Ein weiterer, wesentlicher Einfluss auf die Region und insbesondere auf die Akademie waren die Nestorianer. Nestorius, 381 geboren, war ebenfalls Perser und entstammte der syrischen Euphrat- Region. Er lebte im Kloster des heiligen Eupropius bei Antiochien. Nach langwierigen theologischen Differenzen wurde er in eine Strafkolonie nach Oberägypten geschickt, obwohl er eine ganze Reihe von Anhängern hatte. Große Teile seiner Lehre sind geheim geblieben- es darf aber davon ausgegangen werden, dass seine Auffassung vom Menschen, aber auch von Christus der Logos- Lehre des Aristoteles folgte. Dabei wird der schaffende Geist - nous poetikos - zwar als in einem sterblichen Gefüge verstanden, lebt darin selbst aber als aphthartos- als unsterblich und unverletzlich, unvermischt mit dem körperlich- seelischen Bild, in dem er erscheint; er ist voller schaffender, formender Energie und tritt durch eine Tür in die physische Existenz ein. Daraus abgeleitet war das Christus- Verständnis der Nestorianer so, dass der schaffende Christus- Geist ebenfalls unwandelbar und unveränderlich aufzufassen ist - auch er tritt ein in das Leib- Seele- Gefüge des Jesus; er ist daher auch nicht zu verstehen als von Maria als Gott geboren. Die Vorwürfe an die Nestorianer bestanden also darin, die gottmenschliche Einheit in Christus zu leugnen. Tatsächlich schreibt Nestor: „Sie - Maria- ist die Mutter eines Knäbleins, non deitatis, nicht einer Gottheit!“ (5) Vermutlich darf man die Nestorianer als direkte Nachfolger der Urchristen verstehen, die den Bezug auf Aristoteles eher aus Gründen der Rechtfertigung herstellten. Sie werden auch nicht als Häretiker verstanden, obwohl sie in der Doppelgestalt des Gottessohnes die Existenz eines lebenden kosmischen Christus ebenso bejahten wie die geistige Doppelexistenz des Menschen, dessen tätiger, nicht- korrumpierter kosmischer Teil nie restlos in der physischen Existenz aufgeht.
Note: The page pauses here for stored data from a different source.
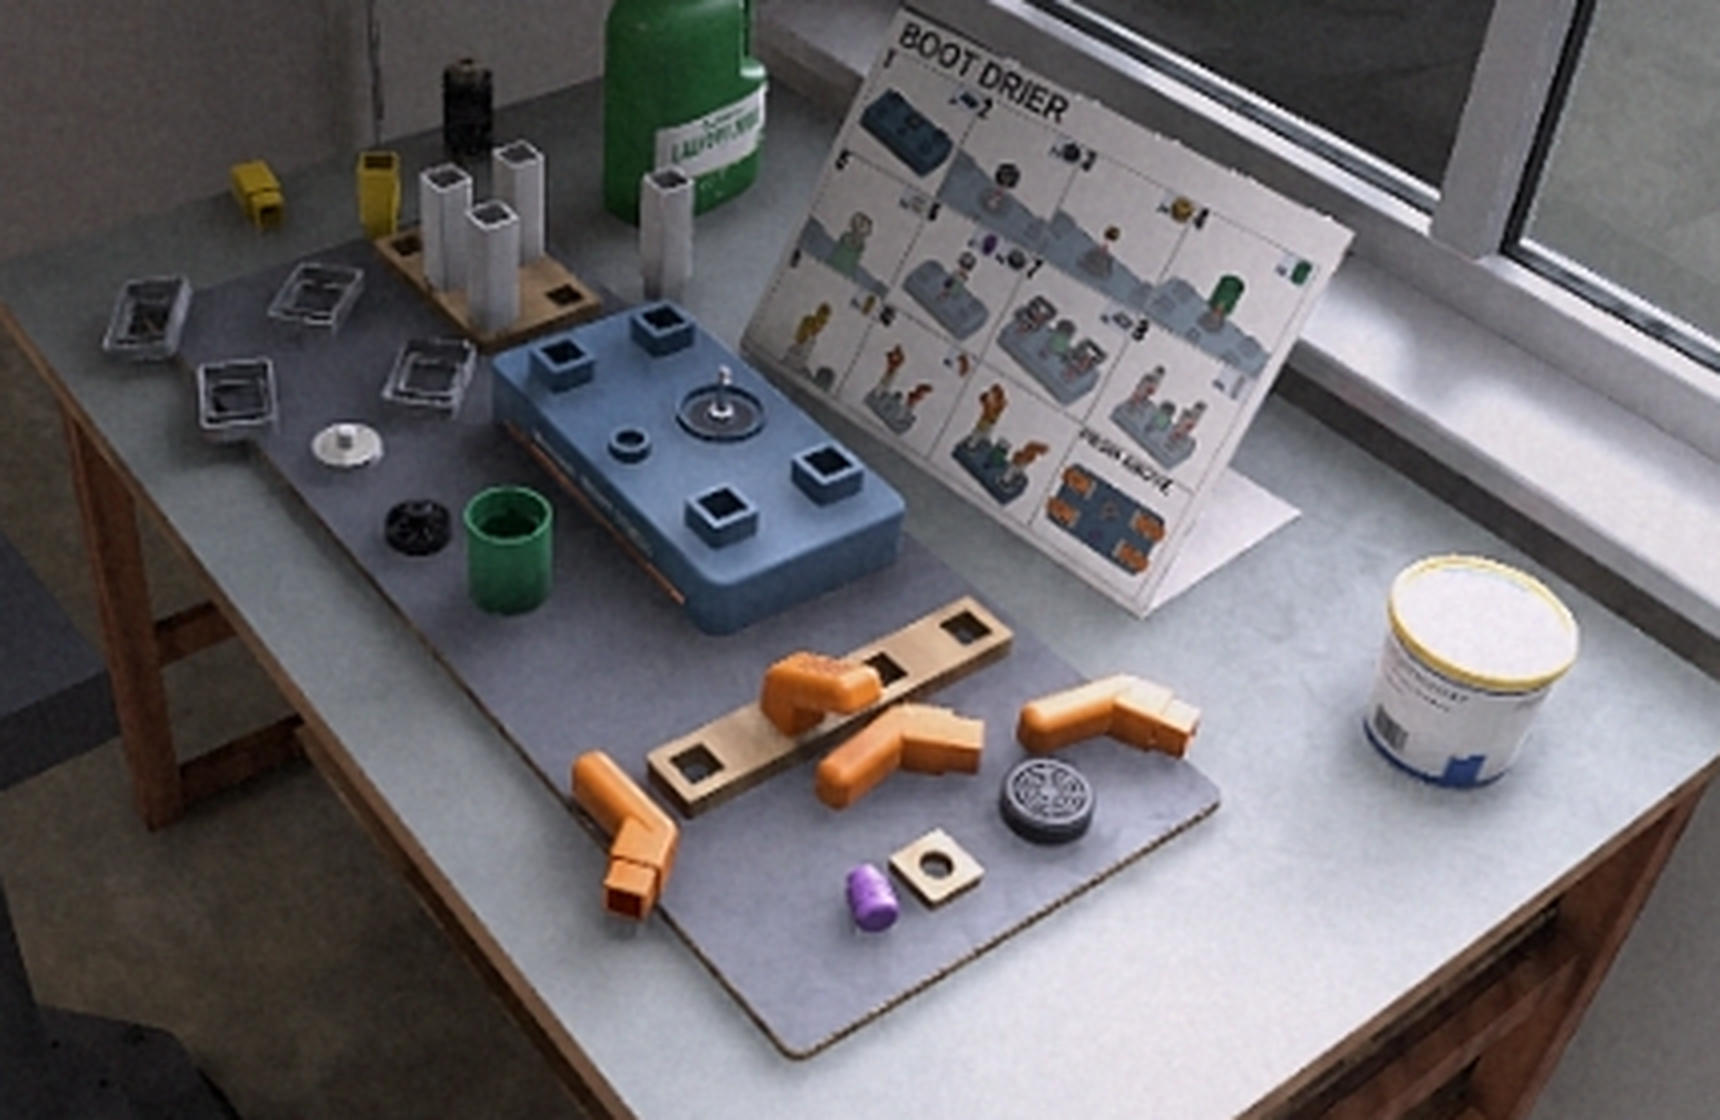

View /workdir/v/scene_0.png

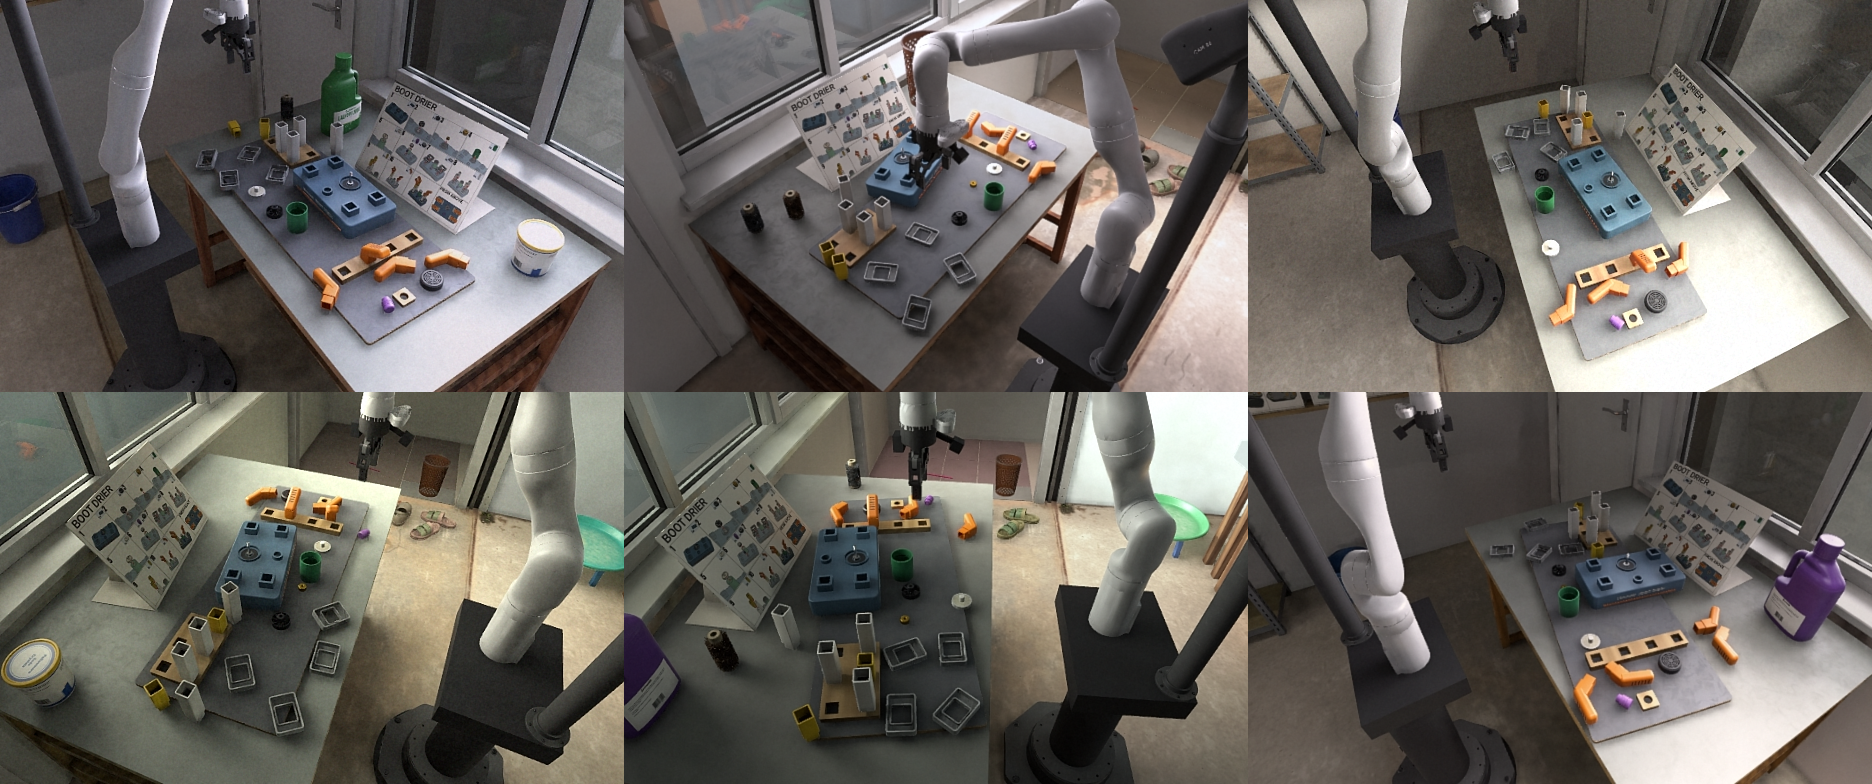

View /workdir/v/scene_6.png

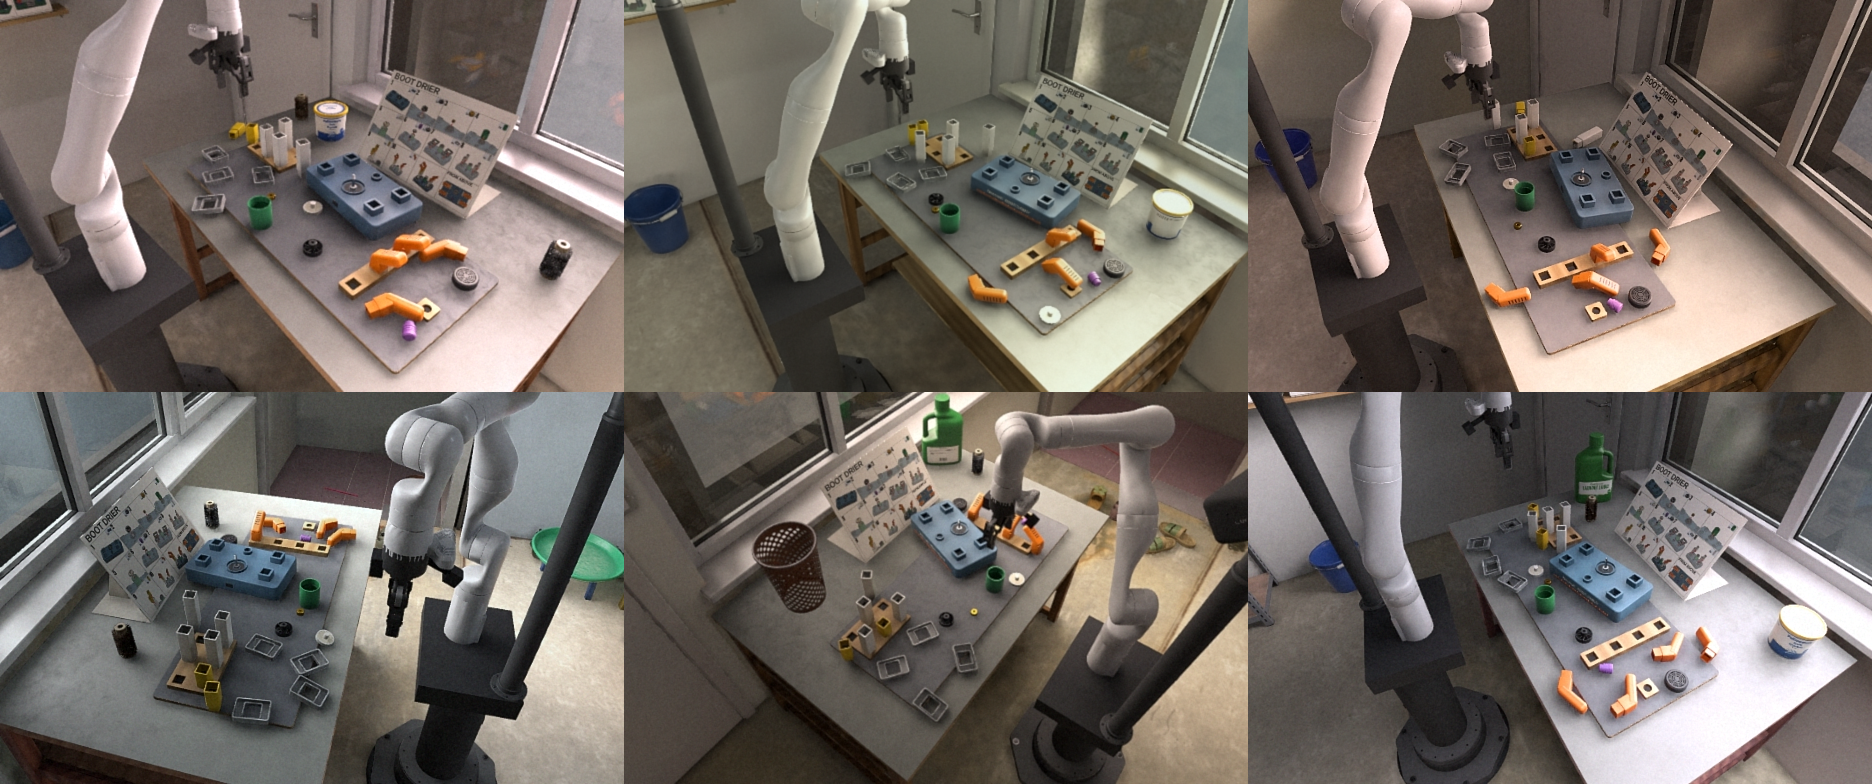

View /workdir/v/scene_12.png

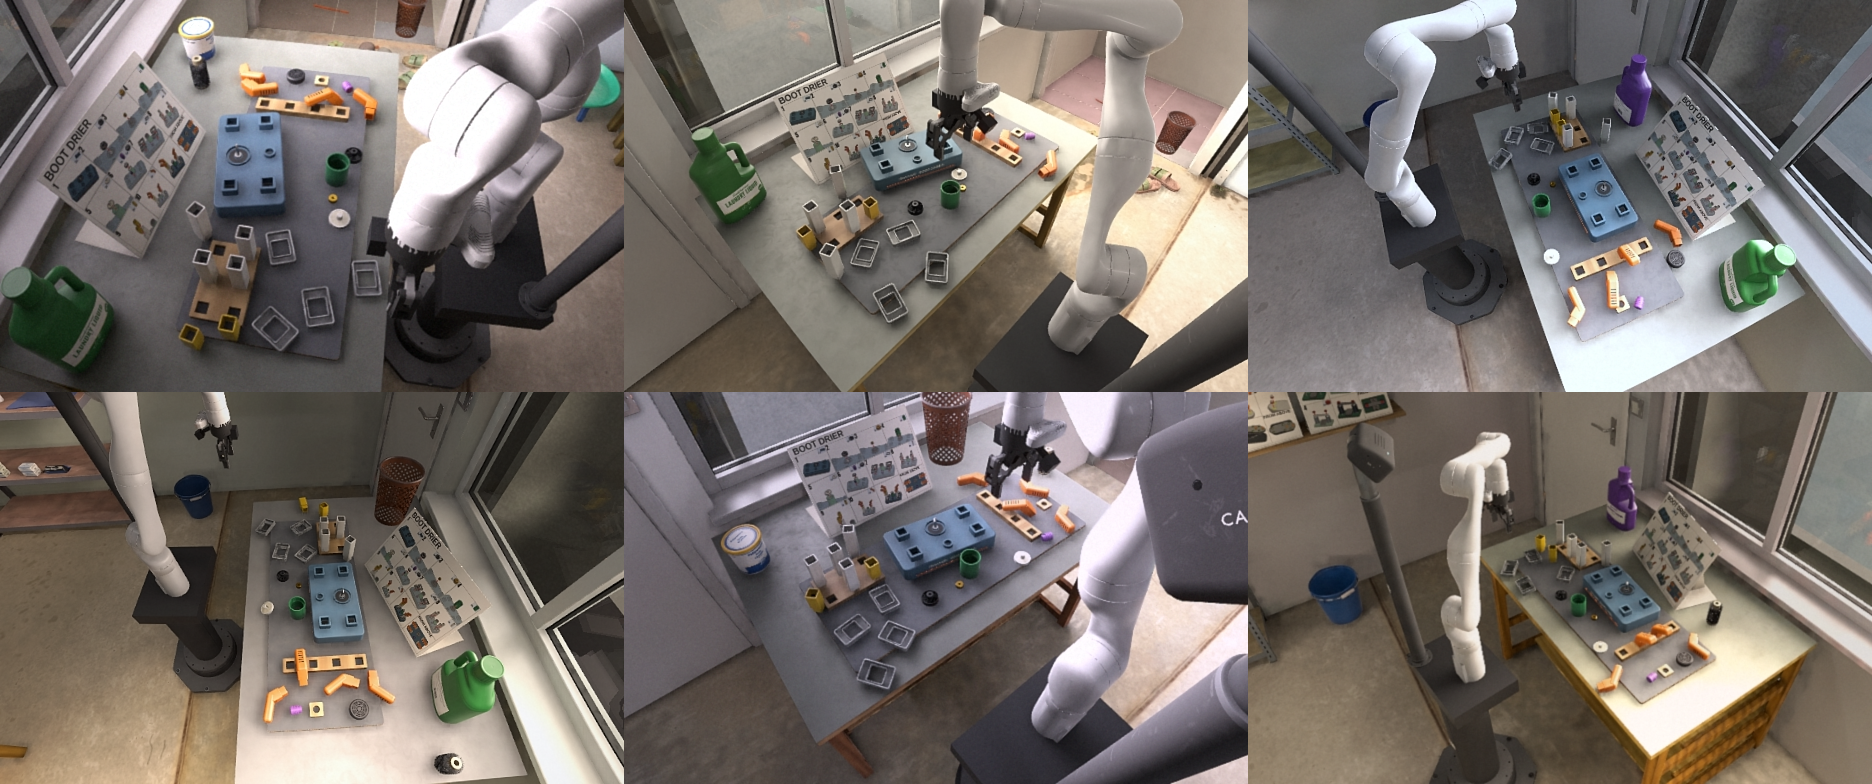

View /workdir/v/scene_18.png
Im 6. Jahrhundert kam ein weiterer Einfluss nach der Schließung der Athener Philosophen- Akademie durch Justinian (6) hinzu: Eine Gruppe von sieben bedeutenden Philosophen, deren - durchaus klassisch - griechisch- polytheistischen Lehren nicht mehr in die eingeebnete christlich- römische Staatskirche und den kodifizierten Rechtsstaat passten, gingen von Athen nach Gondischapur ins Exil, wo sie bis 533 blieben: "Vielleicht schon 531, spätestens 532 zogen sieben der letzten Athener Neuplatoniker – darunter Damaskios, der letzte Scholarch, und sein Schüler Simplikios – an den Hof des Perserkönigs Chosrau I., wo sie mit Toleranz rechnen konnten.Doch schon vor Ende 532 kehrten sie ins Oströmische Reich zurück, nachdem Chosrau im Friedensvertrag mit Justinian eine Garantie für ihre Sicherheit ausgehandelt hatte." (Wikipedia) Sie lehrten über die Physiologie des Auges, das Verhältnis von Leib und Seele im Schlaf und im Wachen, über Klima, Jahreslauf, die Kugelform der Erde, die Natur der Winde und den Einfluss des Mondes auf das Meer, und selbstverständlich - als die Neoplatoniker, als die sie bezeichnet wurden, über Platon und die griechische Philosophie und Wissenschaft insgesamt.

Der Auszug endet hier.